Edmonton, Alberta-based HiTest Sand Inc. is working on Plan C in its search for a site to develop a $300 million silicon smelter in northeastern Washington
HiTest Sand now is looking at a site south of Newport, says Colin Willenbrock, general manager of the Pend Oreille County Public Utility District, which would supply electricity to the facility.
It’s the third site HiTest has considered since the Washington state Department of Commerce announced a year ago that it had awarded a $300,000 development-assistance grant toward the envisioned project.
The state commerce department originally had announced the company planned to develop a smelter in Usk, about 15 miles northwest of Newport, that would create 170 living-wage jobs and produce silicon to be used by state manufacturers of solar cells and electronic devices.
“HiTest Sand had planned to collocate at the Ponderay Newsprint site and possibly share existing electric infrastructure,” Willenbrock says.
Pend Oreille PUD, which owns Box Canyon hydroelectric dam on the Pend Oreille River, also provides power to the Pend Oreille Newsprint Co. paper mill, the utility’s largest consumer of electricity.
Willenbrock says HiTest had dropped its request for power from the PUD and earlier this year was favoring locating the smelter at the former Northwest Alloys Inc. smelter site near Addy, in neighboring Stevens County.
The former magnesium refining facility halted production in 2001.
More recently, however, HiTest has turned its focus to another site in Pend Oreille County, he says.
HiTest executives couldn’t be reached immediately for comment.
“For several months, they were doing due diligence at that site in Addy,” Willenbrock says. “They found more environmental contamination than expected.”
HiTest hasn’t submitted a new request for power yet, but the company is conducting its due diligence on the south site, which is owned by the utility and Pend Oreille County, he says.

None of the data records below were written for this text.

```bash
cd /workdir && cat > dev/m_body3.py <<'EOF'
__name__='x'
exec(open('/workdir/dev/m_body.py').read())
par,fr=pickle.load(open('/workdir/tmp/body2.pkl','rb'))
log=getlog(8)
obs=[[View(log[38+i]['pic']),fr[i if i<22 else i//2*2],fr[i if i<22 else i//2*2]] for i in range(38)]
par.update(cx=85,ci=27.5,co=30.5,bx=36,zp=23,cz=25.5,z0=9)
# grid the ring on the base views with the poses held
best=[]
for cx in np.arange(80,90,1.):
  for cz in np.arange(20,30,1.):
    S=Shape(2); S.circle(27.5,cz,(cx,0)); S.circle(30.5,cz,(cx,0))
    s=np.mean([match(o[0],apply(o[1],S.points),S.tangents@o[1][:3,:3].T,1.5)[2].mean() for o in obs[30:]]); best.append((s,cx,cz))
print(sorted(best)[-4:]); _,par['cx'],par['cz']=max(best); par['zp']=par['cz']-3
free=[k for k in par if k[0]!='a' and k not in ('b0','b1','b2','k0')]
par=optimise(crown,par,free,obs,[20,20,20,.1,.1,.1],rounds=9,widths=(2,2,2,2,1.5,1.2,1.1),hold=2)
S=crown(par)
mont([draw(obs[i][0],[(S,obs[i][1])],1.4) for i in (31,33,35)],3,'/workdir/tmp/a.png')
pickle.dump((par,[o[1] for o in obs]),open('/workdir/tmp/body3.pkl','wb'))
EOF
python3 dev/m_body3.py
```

Pend Oreille County Commissioner Mike Manus says the site is just outside of the city of Newport’s urban growth boundary, on the Washington side of the border with Idaho, a little more than a mile south of the U.S. 2-Idaho state Route 41 junction.
Pend Oreille County’s property records show the county and the PUD own three parcels of land there totaling 117 acres.
Manus says the site is looking promising.
“We’re hoping to get an announcement from HiTest on that site in the very near future—by the end of the month,” he says.
The smelter could help boost the economy in Pend Oreille County, which chronically has had one of the highest unemployment rates in the state.
The July unemployment rate for Pend Oreille County was 6.4 percent, compared with a statewide unemployment rate of 4.5 percent, according to preliminary figures from the Washington state Employment Security Department.
Manus says HiTest decided to seek alternatives to the Usk site largely due to uncertainty about the future of that property.
“A big part was property issues with the paper mill on the same site and HiTest’s needs for potential expansion,” he says. “Property negotiations weren’t working well for that site.”
Manus adds that the Kalispel Tribe of Indians also is seeking a federal air quality designation for its Usk-based reservation that potentially could tighten current emission limits for new and expanding industries near there.
He says preliminary air quality modeling that HiTest is conducting at the south site indicates the facility would be compliant with federal and state air-quality regulations even if the tribe’s request for a higher air-quality classification is approved.
Willenbrock says HiTest also is investigating potential rail and heavy truck access to the site.
“It’s bare land, so there isn’t any water, roads, or electrical infrastructure there,” he says. “There’s more of an infrastructure startup cost. The Ponderay Newsprint site was almost site ready.”
Pend Oreille County has long-term advantages over many other potential locations, he asserts.
“Cheap hydropower and the proximity to the product makes it an ideal spot,” Willenbrock says.
HiTest plans to refine high-quality silica from a mine it owns near Golden, British Columbia, about 300 miles north of Newport.
Commerce has designated the smelter facility as a project of statewide significance.
Though HiTest plans to burn large quantities of wood chips in the smelting process, Commerce has said the smelter will have a net environmental benefit in that solar cells manufactured in Washington will result in a net reduction of carbon.
Solar power industry suppliers, such as Moses Lake-based REC Silicon, currently obtain silicon refined in eastern U.S. or overseas.
Commerce spokeswoman Penny Thomas says she doesn’t yet have information to update the HiTest proposal other than the location for the smelter is in flux.
The Commerce grant has what’s called a claw-back provision, which enables the state to recover its investment if HiTest doesn’t build the smelter or meet performance requirements.